The 458-120 vote brings three decades of contentious negotiation to a close, Reuters reports.
EU rules bringing aviation into the ETS, with airlines required to cover the entire length of flights starting from or ending in Europe, originally took effect in 2012. A number of nations protested, with China and the US threatening retaliation.
In November 2012, the European Commission announced it would “stop the clock” for one year on the rules, following a decision by the International Civil Aviation Organization to consider a global market-based mechanism. And last October, the ICAO agreed to create such a market-based program starting in 2020, although details won’t decided in 2016.
With yesterday’s vote, only the portions of flights within the EU will be included in the ETS, at least until 2017. The parliament picked that end-date because the European Commission hopes the ICAO will hammer out its deal by then, the BBC reports.
The vote also delays a deadline to cover 2013 emissions, by one year, to April 2015. And the new rules require EU member states to report how they spend revenues from the ETS, in an effort to ensure that this money is used to combat climate change.

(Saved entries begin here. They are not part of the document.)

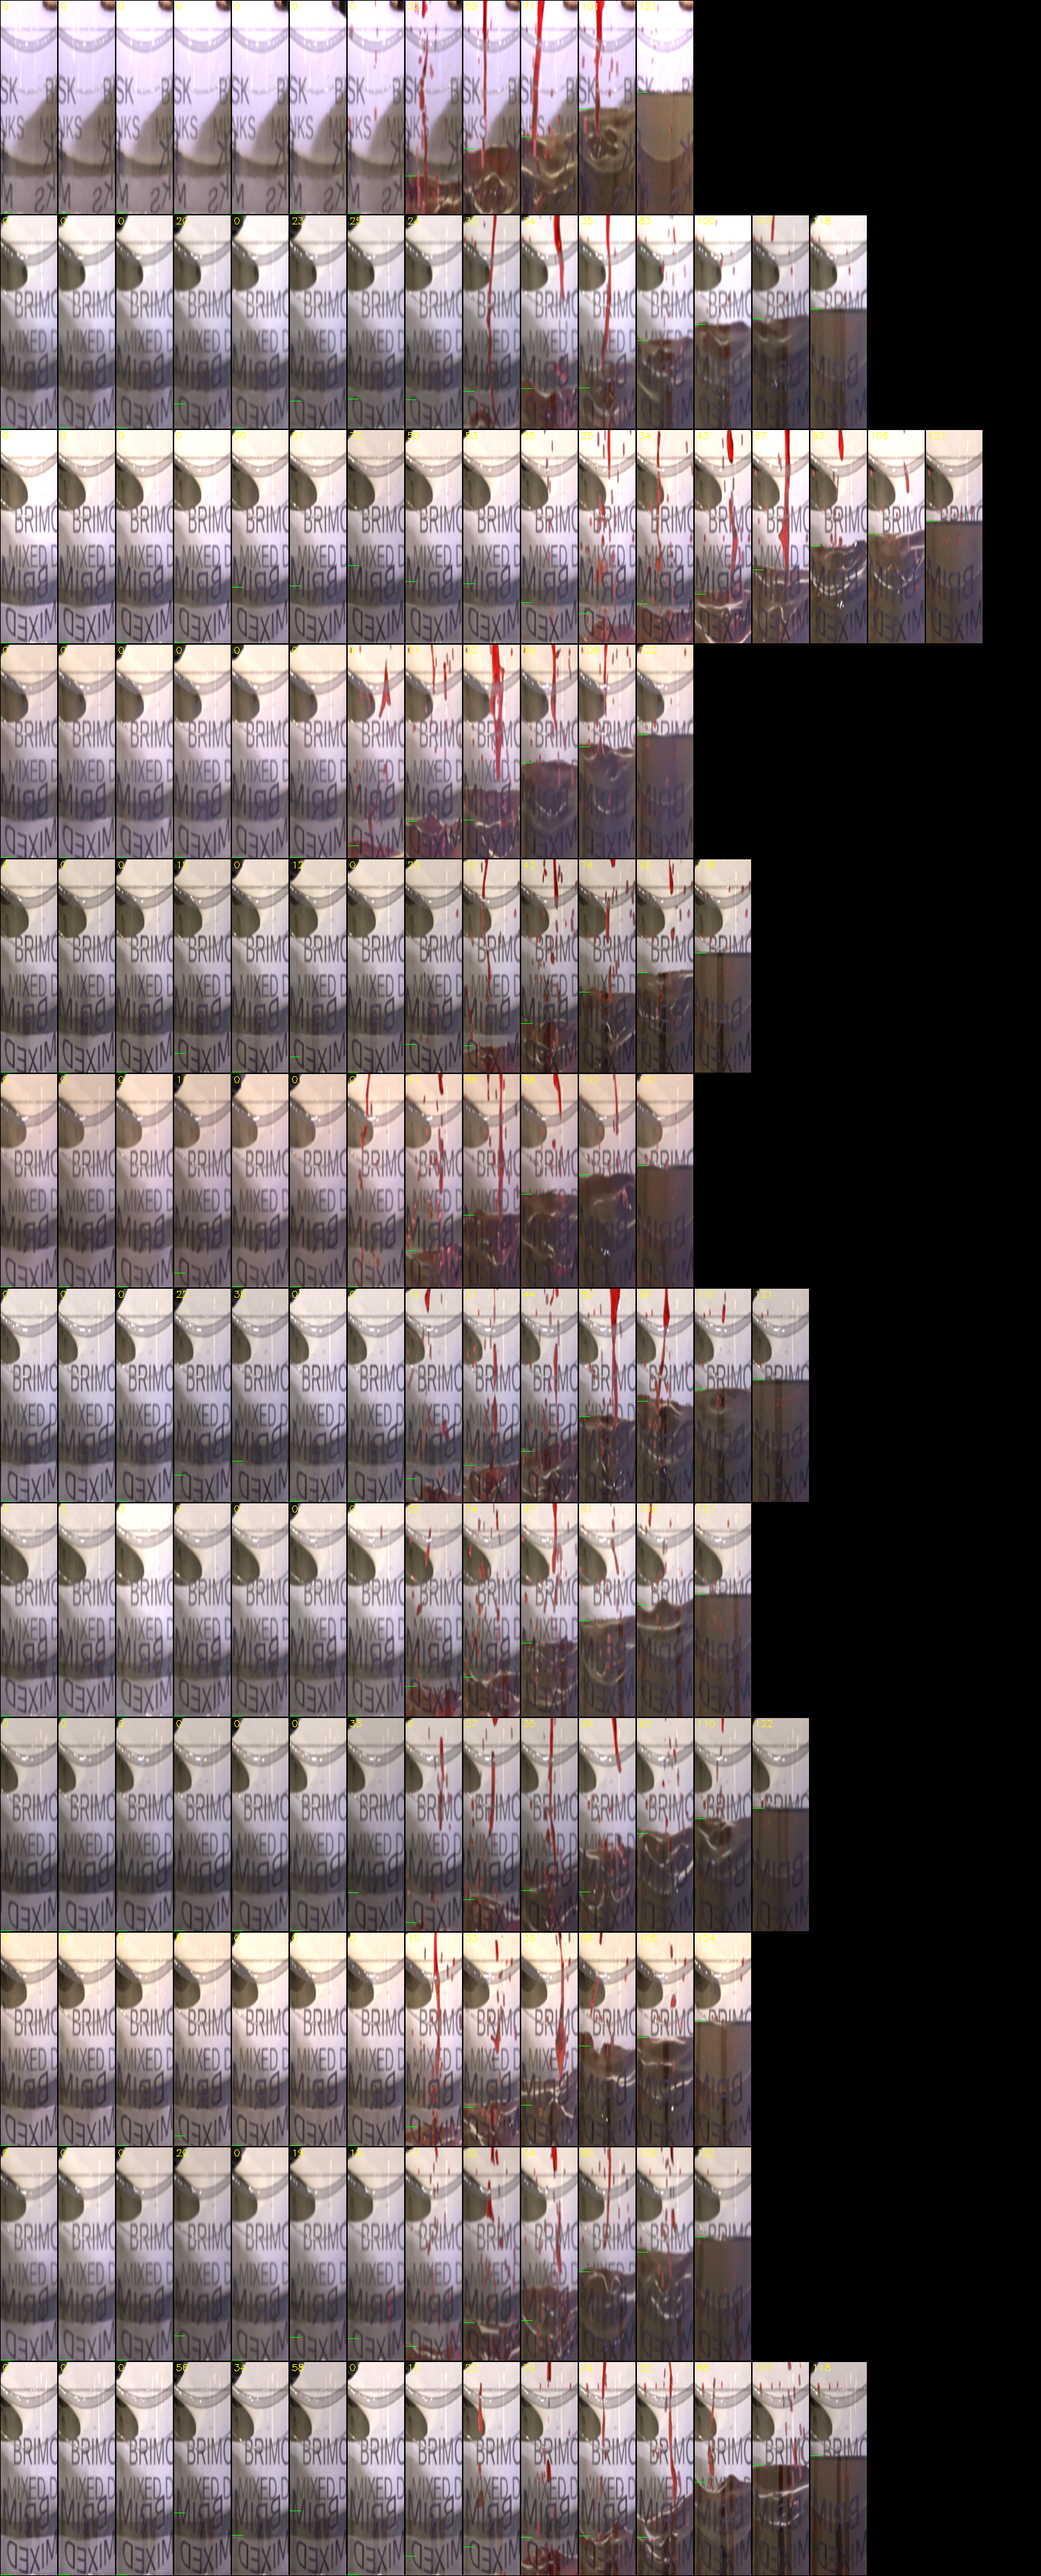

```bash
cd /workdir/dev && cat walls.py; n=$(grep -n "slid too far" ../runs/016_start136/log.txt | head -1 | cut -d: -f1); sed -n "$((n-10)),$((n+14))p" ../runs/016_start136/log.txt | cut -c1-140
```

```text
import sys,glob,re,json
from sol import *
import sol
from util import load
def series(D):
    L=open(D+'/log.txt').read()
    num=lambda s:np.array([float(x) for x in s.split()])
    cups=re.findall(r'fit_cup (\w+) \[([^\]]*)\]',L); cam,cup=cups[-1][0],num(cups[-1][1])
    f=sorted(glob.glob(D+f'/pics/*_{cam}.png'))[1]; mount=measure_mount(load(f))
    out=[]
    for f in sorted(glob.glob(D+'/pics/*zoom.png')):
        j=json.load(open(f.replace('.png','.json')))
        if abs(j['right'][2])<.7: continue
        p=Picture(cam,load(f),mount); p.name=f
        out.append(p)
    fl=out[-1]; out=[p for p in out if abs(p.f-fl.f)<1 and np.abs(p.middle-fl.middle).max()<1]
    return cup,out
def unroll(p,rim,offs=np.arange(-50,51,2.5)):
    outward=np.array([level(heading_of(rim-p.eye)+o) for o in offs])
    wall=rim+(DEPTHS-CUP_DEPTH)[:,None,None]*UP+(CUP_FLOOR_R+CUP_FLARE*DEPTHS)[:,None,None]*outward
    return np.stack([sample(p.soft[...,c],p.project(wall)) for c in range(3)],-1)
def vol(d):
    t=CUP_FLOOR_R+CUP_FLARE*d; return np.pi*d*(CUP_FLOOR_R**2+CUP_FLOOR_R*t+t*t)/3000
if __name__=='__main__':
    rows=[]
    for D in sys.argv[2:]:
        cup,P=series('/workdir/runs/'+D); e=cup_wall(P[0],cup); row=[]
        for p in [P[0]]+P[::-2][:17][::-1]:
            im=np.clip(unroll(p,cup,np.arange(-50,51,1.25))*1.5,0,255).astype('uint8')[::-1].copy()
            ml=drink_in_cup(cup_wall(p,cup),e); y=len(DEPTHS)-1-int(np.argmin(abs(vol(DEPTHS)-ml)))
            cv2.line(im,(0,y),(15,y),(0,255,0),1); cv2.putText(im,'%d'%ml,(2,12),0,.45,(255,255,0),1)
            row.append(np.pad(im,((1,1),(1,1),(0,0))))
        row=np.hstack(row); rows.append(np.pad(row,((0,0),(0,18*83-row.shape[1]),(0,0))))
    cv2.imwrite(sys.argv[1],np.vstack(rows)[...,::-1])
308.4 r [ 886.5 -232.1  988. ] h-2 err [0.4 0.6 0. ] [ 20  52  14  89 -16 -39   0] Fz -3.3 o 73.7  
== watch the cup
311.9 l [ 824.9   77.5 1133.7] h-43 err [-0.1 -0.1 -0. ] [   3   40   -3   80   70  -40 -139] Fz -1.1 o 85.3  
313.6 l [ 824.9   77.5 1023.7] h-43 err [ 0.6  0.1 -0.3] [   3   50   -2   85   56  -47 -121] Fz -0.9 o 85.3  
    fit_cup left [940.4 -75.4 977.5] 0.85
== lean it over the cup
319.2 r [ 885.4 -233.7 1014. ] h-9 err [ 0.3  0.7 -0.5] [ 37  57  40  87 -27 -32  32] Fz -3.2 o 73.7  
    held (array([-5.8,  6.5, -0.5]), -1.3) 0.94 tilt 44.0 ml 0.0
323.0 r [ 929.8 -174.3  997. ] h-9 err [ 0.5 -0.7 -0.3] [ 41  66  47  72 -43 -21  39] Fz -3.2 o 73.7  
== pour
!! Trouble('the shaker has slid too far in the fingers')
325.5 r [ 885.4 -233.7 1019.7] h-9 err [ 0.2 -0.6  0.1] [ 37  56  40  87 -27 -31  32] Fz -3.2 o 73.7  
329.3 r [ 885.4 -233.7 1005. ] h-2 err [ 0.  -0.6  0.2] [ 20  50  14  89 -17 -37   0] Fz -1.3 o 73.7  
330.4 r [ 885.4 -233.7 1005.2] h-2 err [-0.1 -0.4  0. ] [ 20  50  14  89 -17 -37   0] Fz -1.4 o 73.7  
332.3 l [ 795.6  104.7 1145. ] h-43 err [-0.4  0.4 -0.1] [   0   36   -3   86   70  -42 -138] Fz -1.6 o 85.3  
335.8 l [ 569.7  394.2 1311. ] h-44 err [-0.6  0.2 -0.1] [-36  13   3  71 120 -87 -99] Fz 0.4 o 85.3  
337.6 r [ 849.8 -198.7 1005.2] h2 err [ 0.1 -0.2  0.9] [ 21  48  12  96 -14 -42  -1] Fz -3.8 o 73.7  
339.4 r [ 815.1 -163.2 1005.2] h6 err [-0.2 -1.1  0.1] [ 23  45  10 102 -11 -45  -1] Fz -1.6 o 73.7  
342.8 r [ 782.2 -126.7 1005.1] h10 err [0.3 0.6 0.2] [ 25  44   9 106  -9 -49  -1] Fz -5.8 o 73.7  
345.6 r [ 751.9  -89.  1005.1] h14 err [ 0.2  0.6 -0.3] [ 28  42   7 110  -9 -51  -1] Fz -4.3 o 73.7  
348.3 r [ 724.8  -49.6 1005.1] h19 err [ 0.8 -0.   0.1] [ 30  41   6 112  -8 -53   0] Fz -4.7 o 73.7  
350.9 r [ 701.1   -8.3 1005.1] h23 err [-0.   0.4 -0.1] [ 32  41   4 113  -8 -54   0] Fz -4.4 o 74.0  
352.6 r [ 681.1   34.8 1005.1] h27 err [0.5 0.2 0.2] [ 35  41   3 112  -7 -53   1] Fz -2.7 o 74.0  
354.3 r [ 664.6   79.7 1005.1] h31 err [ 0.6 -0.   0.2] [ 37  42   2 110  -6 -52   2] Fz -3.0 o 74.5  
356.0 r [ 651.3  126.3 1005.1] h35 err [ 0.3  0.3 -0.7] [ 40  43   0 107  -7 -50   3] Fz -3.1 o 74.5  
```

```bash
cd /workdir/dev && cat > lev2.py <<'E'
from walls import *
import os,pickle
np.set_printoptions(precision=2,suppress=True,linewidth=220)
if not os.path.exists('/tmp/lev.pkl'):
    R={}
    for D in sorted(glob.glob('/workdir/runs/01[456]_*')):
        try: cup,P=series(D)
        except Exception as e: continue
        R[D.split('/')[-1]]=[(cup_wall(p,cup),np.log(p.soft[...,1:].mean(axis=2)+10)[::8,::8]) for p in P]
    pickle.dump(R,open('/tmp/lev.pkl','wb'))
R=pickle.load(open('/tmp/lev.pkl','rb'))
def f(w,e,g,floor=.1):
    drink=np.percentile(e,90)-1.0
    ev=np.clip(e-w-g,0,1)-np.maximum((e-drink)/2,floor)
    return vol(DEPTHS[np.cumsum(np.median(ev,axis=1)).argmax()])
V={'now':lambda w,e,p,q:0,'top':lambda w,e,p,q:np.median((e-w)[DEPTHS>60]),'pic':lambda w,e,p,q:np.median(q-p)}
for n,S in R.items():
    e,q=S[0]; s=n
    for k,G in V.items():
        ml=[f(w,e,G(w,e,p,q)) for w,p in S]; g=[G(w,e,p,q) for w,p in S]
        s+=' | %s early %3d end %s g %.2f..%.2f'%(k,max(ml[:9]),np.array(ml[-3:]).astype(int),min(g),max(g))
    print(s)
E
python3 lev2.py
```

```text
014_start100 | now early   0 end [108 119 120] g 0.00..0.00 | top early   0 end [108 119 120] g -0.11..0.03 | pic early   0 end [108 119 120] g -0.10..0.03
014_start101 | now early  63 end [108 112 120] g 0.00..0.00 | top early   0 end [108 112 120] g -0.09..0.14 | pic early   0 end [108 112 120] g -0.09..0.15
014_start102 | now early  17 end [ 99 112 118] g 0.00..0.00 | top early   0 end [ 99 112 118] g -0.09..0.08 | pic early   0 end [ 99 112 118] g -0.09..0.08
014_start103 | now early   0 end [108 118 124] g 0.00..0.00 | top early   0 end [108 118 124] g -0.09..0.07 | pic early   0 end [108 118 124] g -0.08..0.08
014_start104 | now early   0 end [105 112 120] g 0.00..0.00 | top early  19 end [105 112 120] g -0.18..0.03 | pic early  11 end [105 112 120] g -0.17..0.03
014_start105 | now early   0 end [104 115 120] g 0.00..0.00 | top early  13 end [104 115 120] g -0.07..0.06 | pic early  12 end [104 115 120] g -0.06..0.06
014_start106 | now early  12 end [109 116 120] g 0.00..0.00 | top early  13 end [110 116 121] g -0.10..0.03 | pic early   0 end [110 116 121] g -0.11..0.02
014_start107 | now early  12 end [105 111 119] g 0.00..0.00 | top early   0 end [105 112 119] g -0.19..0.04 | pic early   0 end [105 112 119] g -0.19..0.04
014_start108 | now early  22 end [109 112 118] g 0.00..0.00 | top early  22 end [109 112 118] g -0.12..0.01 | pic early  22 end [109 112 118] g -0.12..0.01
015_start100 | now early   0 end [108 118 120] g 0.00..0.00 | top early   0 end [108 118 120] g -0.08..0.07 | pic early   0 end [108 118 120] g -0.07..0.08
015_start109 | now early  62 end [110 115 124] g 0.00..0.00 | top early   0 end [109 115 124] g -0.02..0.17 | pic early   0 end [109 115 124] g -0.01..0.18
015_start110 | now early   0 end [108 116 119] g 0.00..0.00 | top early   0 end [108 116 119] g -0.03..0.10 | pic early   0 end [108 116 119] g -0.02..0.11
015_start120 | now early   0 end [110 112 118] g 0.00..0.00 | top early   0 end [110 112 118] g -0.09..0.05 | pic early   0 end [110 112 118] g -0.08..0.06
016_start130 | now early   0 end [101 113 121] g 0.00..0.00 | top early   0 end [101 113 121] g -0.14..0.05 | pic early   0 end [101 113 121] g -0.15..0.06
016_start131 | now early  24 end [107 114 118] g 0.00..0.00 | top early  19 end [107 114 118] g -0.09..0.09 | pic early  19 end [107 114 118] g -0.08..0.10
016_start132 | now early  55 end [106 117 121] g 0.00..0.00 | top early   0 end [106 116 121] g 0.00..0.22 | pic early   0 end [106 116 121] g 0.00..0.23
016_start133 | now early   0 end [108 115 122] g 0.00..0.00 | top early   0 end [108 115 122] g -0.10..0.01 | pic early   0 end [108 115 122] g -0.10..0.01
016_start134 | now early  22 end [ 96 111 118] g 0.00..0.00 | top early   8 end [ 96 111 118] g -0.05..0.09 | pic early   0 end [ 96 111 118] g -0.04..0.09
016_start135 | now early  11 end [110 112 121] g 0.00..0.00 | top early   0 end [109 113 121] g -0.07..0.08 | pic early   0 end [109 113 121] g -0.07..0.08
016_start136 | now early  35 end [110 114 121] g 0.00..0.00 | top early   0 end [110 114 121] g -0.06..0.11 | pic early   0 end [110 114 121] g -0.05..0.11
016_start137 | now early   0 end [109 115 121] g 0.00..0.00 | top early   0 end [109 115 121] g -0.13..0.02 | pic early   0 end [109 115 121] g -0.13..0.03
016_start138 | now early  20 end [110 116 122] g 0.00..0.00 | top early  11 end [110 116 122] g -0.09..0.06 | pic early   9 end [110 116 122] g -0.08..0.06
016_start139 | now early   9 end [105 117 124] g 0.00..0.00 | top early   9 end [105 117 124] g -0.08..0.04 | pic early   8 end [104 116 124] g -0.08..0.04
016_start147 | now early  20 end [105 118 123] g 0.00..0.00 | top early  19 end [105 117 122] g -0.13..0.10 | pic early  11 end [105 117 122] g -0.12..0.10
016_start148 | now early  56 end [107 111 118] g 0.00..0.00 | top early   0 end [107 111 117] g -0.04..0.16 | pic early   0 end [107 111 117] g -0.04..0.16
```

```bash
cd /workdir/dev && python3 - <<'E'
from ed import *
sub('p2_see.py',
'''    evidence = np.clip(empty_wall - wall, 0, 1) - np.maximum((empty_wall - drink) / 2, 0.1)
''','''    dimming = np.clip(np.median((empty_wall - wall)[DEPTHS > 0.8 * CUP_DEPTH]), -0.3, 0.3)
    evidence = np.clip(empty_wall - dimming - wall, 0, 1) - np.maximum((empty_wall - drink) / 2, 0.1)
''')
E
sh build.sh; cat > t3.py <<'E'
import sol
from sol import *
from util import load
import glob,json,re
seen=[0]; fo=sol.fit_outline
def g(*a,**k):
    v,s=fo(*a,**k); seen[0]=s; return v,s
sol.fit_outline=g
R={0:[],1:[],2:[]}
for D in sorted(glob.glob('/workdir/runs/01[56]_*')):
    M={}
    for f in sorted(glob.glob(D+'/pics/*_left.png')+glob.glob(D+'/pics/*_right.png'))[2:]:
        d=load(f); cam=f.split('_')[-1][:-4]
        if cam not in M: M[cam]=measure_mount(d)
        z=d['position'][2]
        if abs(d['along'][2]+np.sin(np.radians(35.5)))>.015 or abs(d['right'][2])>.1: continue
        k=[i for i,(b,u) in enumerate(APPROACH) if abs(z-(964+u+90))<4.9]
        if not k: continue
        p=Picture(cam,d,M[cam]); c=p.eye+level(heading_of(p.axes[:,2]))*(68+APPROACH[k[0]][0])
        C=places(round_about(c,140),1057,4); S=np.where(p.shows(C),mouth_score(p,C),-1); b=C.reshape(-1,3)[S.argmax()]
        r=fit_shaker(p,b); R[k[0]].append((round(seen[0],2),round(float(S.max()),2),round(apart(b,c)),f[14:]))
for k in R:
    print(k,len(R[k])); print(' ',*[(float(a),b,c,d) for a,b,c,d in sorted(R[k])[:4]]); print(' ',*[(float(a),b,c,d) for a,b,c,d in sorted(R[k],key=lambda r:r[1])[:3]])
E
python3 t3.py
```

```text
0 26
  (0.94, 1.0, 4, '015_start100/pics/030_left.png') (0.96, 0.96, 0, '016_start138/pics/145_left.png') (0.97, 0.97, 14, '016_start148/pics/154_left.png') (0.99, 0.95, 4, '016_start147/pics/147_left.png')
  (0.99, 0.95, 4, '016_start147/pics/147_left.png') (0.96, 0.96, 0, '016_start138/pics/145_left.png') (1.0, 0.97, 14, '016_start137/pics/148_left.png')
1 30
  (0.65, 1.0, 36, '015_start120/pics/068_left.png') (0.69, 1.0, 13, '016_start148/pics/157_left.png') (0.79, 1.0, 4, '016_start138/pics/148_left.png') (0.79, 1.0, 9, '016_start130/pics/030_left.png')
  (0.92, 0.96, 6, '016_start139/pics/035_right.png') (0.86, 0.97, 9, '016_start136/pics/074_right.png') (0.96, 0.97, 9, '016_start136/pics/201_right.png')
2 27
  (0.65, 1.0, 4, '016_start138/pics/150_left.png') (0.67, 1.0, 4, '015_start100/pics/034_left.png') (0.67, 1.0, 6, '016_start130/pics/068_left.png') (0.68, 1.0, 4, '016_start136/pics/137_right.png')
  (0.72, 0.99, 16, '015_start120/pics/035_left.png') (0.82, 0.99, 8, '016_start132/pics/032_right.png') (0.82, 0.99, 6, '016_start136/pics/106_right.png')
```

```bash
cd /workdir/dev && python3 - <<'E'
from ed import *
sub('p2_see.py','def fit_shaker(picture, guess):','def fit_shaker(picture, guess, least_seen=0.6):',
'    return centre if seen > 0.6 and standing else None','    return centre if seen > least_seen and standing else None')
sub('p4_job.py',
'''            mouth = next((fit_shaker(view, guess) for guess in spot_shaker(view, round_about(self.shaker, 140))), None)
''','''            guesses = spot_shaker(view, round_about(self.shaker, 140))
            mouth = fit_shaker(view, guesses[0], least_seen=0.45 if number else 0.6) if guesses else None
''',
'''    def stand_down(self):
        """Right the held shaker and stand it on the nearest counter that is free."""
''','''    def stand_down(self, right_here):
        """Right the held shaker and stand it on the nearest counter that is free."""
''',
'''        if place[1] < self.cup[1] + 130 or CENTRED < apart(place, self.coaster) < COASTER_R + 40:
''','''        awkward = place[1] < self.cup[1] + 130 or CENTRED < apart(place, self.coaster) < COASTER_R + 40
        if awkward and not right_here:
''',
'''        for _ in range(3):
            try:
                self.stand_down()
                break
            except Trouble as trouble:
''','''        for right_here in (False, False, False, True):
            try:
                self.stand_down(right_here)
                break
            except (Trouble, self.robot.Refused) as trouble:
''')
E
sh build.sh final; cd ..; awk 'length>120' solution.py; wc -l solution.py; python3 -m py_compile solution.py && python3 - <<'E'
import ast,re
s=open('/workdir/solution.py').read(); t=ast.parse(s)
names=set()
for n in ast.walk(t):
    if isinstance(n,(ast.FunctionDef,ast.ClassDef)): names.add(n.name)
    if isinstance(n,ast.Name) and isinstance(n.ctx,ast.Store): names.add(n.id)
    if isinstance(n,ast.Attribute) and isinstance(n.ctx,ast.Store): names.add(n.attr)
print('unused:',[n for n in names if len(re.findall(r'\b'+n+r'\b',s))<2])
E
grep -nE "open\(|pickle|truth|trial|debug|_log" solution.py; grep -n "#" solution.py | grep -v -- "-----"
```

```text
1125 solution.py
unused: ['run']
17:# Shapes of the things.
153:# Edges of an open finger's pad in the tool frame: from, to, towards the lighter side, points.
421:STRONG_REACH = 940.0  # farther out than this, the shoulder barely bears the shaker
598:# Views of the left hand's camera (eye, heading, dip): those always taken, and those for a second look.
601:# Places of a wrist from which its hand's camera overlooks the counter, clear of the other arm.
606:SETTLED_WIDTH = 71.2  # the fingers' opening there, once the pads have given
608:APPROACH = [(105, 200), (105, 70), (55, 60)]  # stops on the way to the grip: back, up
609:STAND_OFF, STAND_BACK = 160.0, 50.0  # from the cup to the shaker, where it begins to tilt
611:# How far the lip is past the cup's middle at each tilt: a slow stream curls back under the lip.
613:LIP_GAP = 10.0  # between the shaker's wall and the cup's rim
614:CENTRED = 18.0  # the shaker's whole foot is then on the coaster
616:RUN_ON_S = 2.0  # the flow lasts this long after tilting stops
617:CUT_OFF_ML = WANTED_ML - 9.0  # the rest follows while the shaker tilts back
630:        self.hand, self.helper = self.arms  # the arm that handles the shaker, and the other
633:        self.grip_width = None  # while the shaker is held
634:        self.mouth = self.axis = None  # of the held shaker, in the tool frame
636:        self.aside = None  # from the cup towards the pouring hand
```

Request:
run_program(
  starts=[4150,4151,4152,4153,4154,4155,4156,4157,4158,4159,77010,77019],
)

EU governments had wanted to extend the long-haul exemption to run until 2020. The parliament’s decision also runs counter to a vote by its environment committee. That panel rejected a long-haul flight exemption, running until 2016, which had been brokered by EU diplomats. At the time it seemed the exemption proposal might not have enough votes to pass the full parliament.
The European Low Fares Airline Association, which represents airlines such as Ryanair and Easyjet that fly almost entirely within Europe, criticized the vote. It said that unless the EU reverses its decision, ELFAA will have no choice but to revive a legal challenge.
Emissions trading offers the best and most cost-effective way of mitigating aviation emissions and climate impact by 2050, according to a report by Manchester Metropolitan University’s Centre for Air Transport and Environment.
An analysis by Bloomberg New Energy Finance and the Environmental Defense Fund found the aviation industry could achieve its goal of carbon-neutral growth from 2020 by tapping into the available supply of carbon credits, at a cost to the industry as low as $4 per metric ton of CO2.